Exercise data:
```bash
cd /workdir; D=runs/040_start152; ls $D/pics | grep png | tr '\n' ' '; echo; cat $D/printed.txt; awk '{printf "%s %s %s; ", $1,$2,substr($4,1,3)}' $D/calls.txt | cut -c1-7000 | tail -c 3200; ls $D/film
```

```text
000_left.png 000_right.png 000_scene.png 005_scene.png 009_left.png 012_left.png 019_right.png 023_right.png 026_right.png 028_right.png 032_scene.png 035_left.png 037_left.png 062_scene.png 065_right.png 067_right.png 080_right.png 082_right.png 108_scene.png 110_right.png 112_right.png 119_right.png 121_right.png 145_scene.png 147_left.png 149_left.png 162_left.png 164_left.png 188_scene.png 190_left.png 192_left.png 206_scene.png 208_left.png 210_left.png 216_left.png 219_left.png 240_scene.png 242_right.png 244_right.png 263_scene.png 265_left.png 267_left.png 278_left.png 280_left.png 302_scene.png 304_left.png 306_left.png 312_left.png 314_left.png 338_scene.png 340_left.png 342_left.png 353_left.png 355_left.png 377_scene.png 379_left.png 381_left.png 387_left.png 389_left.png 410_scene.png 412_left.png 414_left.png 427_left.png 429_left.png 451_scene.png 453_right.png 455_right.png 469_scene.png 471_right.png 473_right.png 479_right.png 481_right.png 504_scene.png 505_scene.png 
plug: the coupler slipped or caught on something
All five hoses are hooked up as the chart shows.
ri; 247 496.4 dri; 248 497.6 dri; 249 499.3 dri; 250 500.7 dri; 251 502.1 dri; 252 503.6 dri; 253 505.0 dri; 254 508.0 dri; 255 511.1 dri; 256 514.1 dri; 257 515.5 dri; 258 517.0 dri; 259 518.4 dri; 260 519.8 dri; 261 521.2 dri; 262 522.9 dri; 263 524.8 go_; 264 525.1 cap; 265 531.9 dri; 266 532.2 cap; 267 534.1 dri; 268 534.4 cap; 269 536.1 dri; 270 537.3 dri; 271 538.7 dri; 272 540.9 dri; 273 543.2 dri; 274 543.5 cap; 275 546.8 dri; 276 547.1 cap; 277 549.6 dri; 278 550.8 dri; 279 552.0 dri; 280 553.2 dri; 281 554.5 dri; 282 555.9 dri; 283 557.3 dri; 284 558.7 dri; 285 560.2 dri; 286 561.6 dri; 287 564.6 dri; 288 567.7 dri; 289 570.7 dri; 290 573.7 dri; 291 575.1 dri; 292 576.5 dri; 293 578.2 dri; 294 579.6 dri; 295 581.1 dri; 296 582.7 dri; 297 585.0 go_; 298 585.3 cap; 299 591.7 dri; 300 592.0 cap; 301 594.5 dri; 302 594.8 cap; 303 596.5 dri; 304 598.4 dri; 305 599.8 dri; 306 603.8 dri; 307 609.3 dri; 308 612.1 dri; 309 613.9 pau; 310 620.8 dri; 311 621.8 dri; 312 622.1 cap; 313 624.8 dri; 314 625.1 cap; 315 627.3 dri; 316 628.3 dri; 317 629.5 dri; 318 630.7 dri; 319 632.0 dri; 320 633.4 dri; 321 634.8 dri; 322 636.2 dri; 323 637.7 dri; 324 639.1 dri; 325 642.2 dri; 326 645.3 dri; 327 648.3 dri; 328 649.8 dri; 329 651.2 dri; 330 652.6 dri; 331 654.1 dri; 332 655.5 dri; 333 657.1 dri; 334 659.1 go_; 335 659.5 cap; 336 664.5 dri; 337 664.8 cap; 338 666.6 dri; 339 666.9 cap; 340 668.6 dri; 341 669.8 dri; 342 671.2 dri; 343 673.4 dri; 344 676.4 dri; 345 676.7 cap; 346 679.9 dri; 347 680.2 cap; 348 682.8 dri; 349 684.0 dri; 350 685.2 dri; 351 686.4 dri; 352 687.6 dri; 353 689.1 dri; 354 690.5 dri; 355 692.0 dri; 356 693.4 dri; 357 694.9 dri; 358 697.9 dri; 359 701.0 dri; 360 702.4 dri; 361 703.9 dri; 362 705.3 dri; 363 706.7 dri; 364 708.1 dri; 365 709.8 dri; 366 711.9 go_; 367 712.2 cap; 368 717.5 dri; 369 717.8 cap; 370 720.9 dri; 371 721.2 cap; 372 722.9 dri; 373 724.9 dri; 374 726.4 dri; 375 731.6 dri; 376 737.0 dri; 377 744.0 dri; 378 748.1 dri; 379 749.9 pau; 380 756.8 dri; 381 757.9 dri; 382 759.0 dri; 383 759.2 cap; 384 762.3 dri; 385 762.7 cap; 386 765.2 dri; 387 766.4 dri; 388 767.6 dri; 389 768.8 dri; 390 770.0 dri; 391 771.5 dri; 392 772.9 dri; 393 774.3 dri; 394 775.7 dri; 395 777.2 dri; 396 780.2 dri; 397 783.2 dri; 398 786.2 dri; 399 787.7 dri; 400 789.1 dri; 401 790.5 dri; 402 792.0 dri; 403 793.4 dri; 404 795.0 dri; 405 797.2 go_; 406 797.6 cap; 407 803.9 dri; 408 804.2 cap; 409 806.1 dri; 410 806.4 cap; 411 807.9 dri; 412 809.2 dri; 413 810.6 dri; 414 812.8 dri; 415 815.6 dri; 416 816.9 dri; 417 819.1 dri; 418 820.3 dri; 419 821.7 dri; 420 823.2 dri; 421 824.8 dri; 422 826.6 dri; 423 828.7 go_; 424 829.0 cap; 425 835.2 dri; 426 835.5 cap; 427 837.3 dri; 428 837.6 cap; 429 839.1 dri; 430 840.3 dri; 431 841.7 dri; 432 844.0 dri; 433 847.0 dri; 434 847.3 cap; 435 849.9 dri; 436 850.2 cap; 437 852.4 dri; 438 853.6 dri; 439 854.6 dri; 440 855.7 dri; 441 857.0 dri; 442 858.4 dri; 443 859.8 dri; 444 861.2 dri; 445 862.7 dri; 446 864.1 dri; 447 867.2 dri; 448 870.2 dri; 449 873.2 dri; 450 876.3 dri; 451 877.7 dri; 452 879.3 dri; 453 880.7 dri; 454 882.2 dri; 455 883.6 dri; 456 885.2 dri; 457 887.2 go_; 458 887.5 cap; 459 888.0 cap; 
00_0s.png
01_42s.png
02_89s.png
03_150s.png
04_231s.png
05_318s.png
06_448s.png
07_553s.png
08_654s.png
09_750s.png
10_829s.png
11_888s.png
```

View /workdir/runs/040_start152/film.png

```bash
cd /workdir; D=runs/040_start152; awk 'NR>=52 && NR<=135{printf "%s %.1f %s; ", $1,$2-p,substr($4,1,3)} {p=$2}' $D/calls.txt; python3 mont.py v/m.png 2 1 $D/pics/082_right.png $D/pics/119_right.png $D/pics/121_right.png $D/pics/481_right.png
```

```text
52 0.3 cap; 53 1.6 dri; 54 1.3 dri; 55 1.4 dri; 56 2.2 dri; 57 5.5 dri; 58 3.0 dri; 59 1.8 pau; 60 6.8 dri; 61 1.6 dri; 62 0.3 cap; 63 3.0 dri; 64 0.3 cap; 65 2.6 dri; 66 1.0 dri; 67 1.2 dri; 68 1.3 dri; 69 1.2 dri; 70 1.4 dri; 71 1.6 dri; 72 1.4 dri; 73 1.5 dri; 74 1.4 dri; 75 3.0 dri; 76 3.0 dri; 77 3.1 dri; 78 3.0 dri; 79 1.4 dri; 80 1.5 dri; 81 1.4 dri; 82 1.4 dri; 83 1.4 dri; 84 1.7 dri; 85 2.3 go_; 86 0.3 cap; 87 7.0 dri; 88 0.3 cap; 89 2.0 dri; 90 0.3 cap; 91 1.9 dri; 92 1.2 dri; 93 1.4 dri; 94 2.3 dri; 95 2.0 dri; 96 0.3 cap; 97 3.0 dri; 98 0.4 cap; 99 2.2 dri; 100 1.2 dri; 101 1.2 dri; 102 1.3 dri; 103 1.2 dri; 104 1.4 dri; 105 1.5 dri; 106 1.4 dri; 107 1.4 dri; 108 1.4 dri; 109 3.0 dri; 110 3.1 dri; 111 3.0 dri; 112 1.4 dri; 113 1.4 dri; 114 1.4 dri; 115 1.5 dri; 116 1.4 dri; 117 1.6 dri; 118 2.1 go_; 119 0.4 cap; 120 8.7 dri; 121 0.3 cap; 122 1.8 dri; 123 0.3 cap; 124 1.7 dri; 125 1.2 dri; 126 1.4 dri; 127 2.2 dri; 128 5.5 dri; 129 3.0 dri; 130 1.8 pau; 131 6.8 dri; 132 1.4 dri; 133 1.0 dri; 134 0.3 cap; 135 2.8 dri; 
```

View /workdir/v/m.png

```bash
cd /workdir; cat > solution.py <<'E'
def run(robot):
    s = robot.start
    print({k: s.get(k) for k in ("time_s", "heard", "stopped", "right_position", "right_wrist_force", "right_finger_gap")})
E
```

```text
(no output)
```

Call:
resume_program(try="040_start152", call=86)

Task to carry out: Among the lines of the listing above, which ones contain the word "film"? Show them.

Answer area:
cd /workdir; D=runs/040_start152; ls $D/pics | grep png | tr '\n' ' '; echo; cat $D/printed.txt; awk '{printf "%s %s %s; ", $1,$2,substr($4,1,3)}' $D/calls.txt | cut -c1-7000 | tail -c 3200; ls $D/film
View /workdir/runs/040_start152/film.png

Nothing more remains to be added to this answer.